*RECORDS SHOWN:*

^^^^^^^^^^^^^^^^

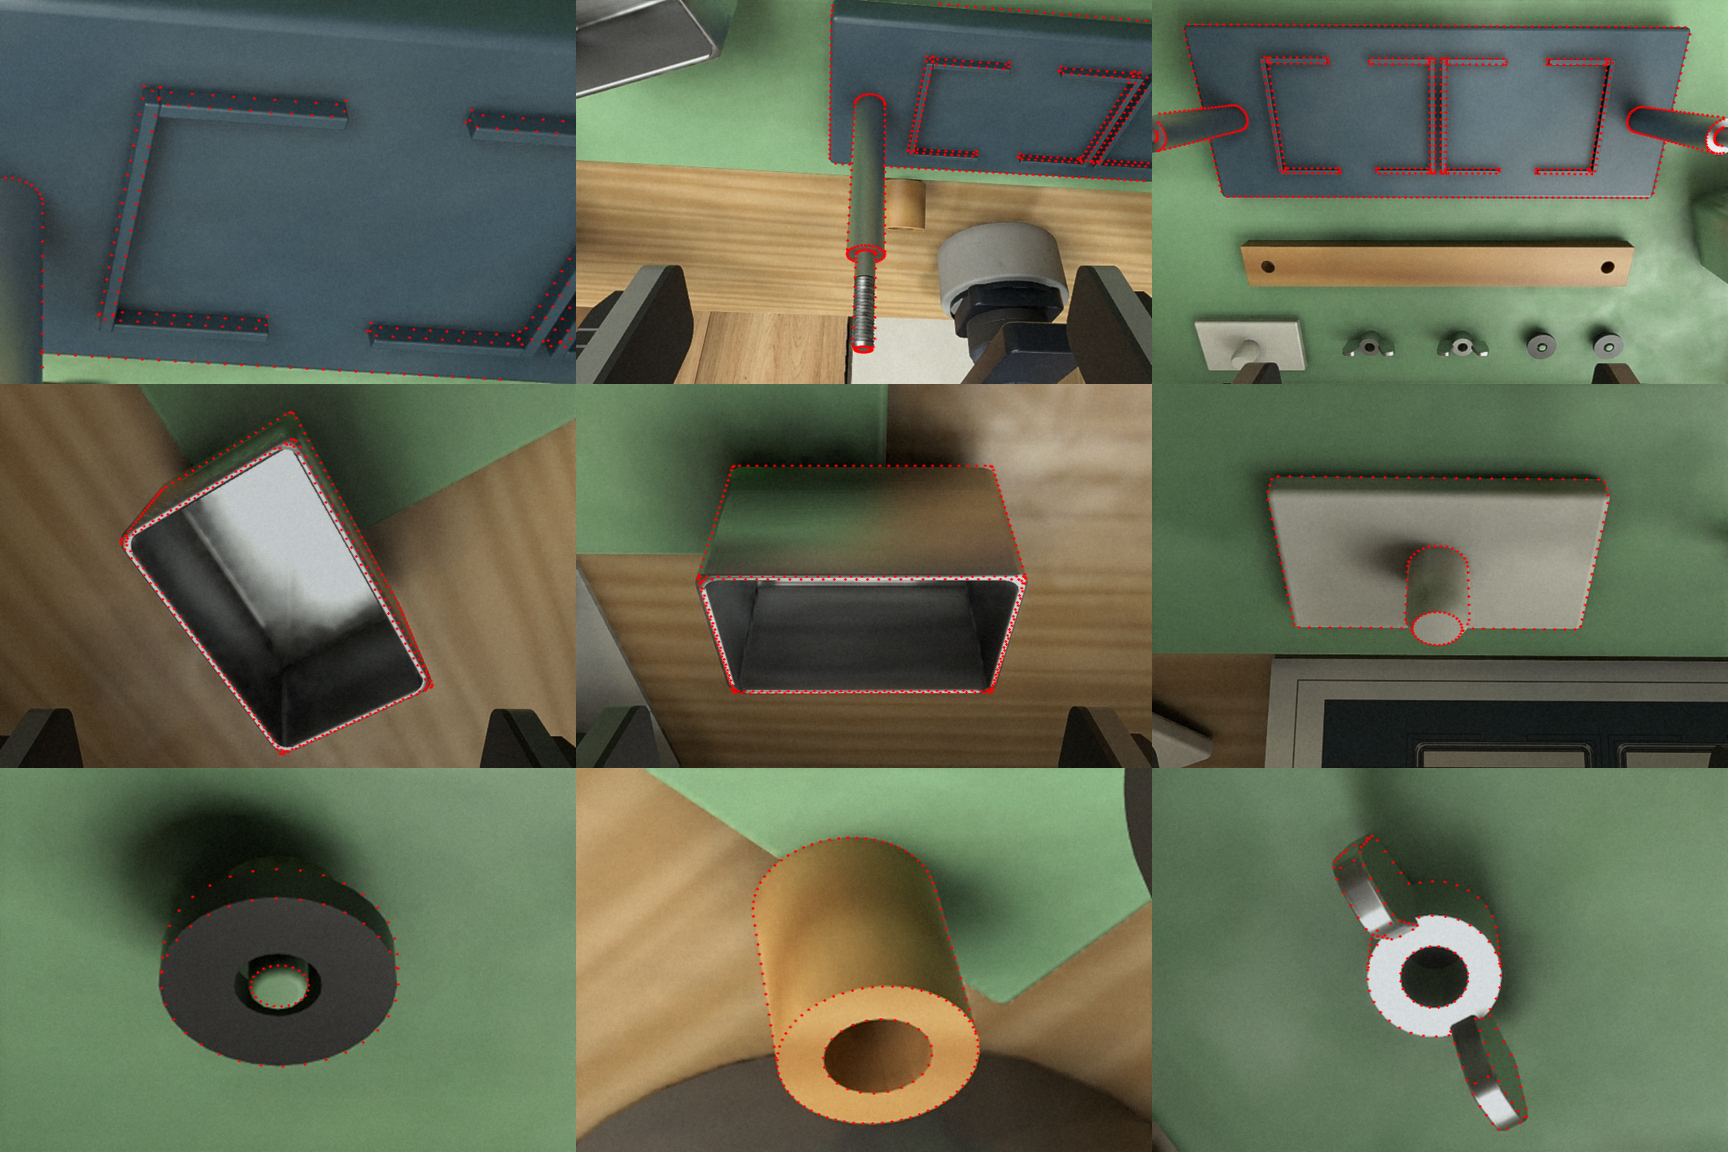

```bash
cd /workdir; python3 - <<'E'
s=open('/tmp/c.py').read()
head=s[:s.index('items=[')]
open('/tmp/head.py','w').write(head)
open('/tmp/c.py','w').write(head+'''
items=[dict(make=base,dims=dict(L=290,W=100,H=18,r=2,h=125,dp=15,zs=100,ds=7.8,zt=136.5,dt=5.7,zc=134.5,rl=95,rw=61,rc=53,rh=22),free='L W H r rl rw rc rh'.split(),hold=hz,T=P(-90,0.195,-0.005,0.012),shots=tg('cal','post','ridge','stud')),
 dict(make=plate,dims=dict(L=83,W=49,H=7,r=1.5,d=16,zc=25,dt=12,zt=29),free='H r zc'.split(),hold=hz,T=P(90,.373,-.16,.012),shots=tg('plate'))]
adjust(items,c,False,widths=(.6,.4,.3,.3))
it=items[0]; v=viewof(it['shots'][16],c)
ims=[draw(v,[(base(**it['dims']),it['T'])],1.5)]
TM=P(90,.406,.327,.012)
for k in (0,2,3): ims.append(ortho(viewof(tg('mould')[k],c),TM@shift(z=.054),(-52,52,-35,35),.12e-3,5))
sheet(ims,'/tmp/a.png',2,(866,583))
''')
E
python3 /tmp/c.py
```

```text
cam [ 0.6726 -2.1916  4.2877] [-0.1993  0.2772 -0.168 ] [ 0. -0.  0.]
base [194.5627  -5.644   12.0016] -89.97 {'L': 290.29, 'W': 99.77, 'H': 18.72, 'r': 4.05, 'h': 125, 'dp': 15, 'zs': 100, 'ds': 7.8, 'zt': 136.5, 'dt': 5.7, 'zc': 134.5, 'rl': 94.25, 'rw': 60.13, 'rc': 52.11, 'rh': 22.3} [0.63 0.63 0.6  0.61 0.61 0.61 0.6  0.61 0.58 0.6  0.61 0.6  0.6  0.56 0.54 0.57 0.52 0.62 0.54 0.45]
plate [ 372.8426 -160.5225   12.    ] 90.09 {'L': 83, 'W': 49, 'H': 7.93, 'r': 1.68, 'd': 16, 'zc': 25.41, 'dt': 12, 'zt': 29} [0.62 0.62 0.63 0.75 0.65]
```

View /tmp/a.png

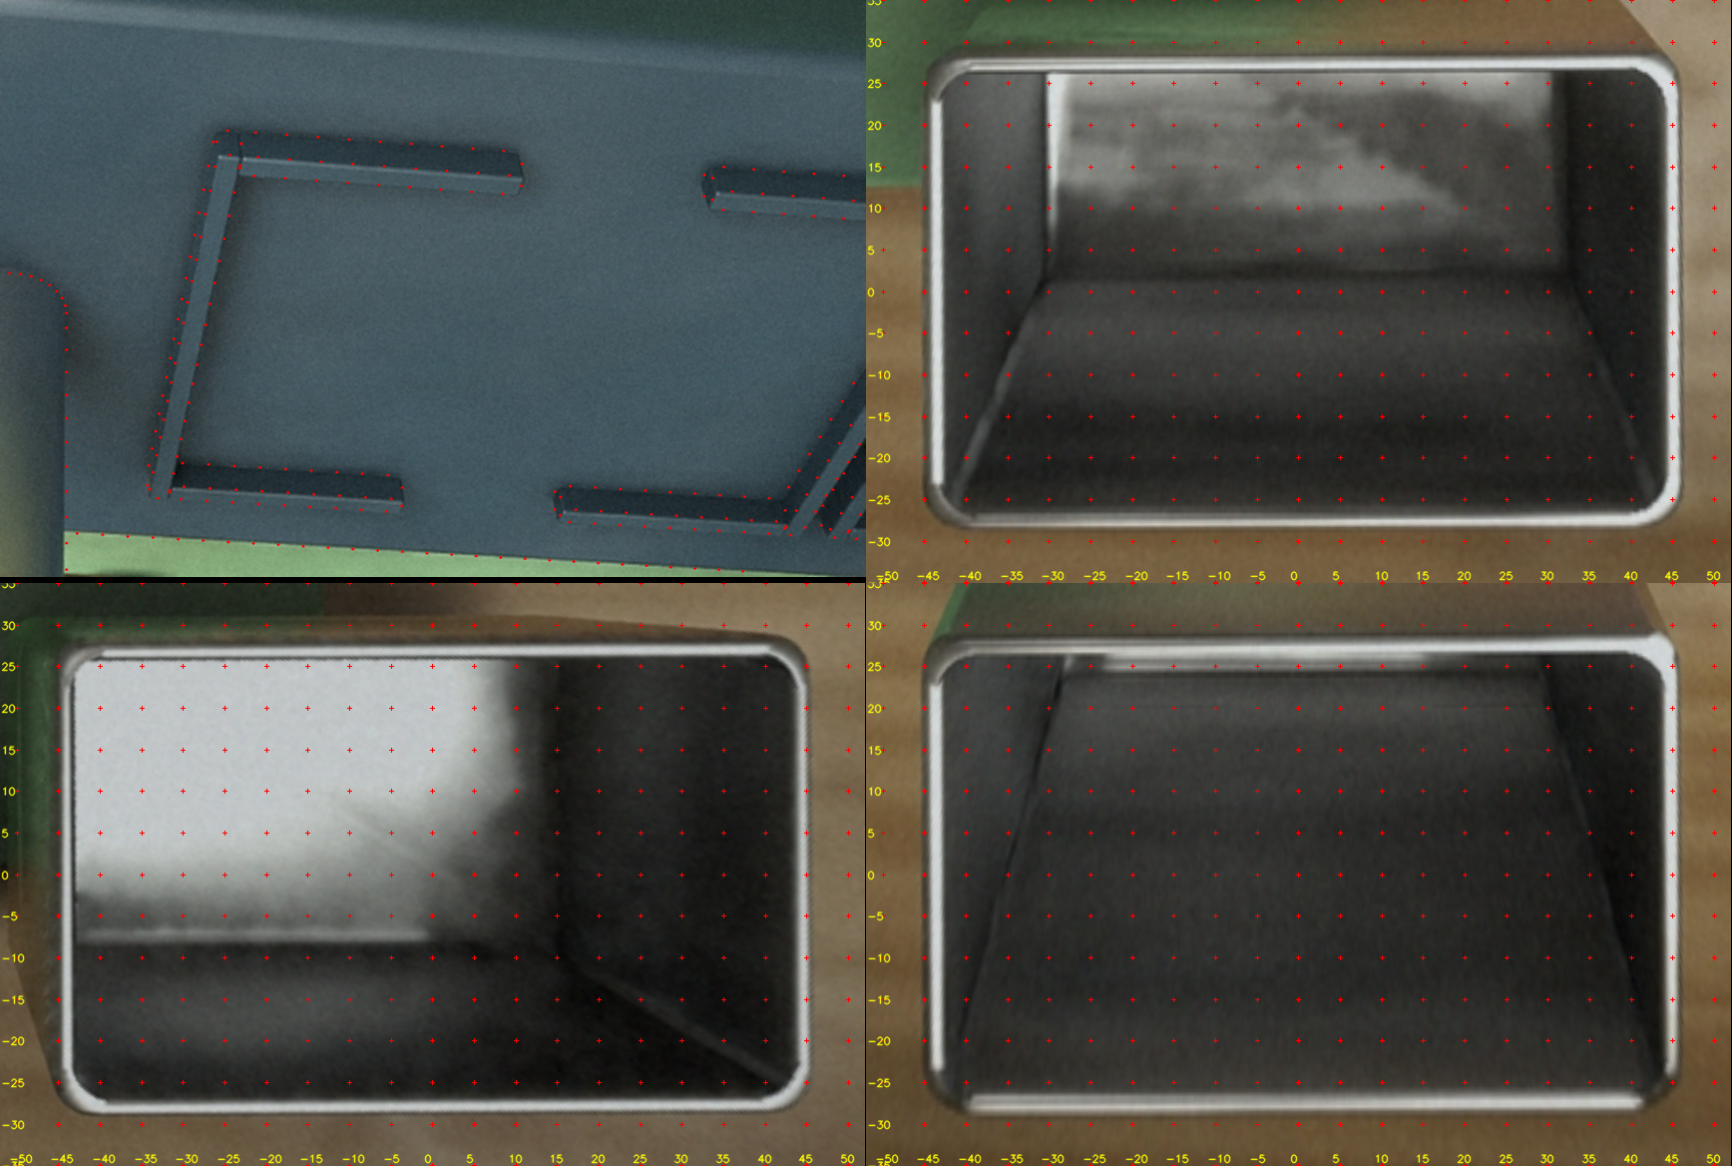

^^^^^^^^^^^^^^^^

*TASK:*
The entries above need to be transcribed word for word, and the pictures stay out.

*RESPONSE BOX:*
```bash
cd /workdir; python3 - <<'E'
s=open('/tmp/c.py').read()
head=s[:s.index('items=[')]
open('/tmp/head.py','w').write(head)
open('/tmp/c.py','w').write(head+'''
items=[dict(make=base,dims=dict(L=290,W=100,H=18,r=2,h=125,dp=15,zs=100,ds=7.8,zt=136.5,dt=5.7,zc=134.5,rl=95,rw=61,rc=53,rh=22),free='L W H r rl rw rc rh'.split(),hold=hz,T=P(-90,0.195,-0.005,0.012),shots=tg('cal','post','ridge','stud')),
 dict(make=plate,dims=dict(L=83,W=49,H=7,r=1.5,d=16,zc=25,dt=12,zt=29),free='H r zc'.split(),hold=hz,T=P(90,.373,-.16,.012),shots=tg('plate'))]
adjust(items,c,False,widths=(.6,.4,.3,.3))
it=items[0]; v=viewof(it['shots'][16],c)
ims=[draw(v,[(base(**it['dims']),it['T'])],1.5)]
TM=P(90,.406,.327,.012)
for k in (0,2,3): ims.append(ortho(viewof(tg('mould')[k],c),TM@shift(z=.054),(-52,52,-35,35),.12e-3,5))
sheet(ims,'/tmp/a.png',2,(866,583))
''')
E
python3 /tmp/c.py
```

```text
cam [ 0.6726 -2.1916  4.2877] [-0.1993  0.2772 -0.168 ] [ 0. -0.  0.]
base [194.5627  -5.644   12.0016] -89.97 {'L': 290.29, 'W': 99.77, 'H': 18.72, 'r': 4.05, 'h': 125, 'dp': 15, 'zs': 100, 'ds': 7.8, 'zt': 136.5, 'dt': 5.7, 'zc': 134.5, 'rl': 94.25, 'rw': 60.13, 'rc': 52.11, 'rh': 22.3} [0.63 0.63 0.6  0.61 0.61 0.61 0.6  0.61 0.58 0.6  0.61 0.6  0.6  0.56 0.54 0.57 0.52 0.62 0.54 0.45]
plate [ 372.8426 -160.5225   12.    ] 90.09 {'L': 83, 'W': 49, 'H': 7.93, 'r': 1.68, 'd': 16, 'zc': 25.41, 'dt': 12, 'zt': 29} [0.62 0.62 0.63 0.75 0.65]
```

View /tmp/a.png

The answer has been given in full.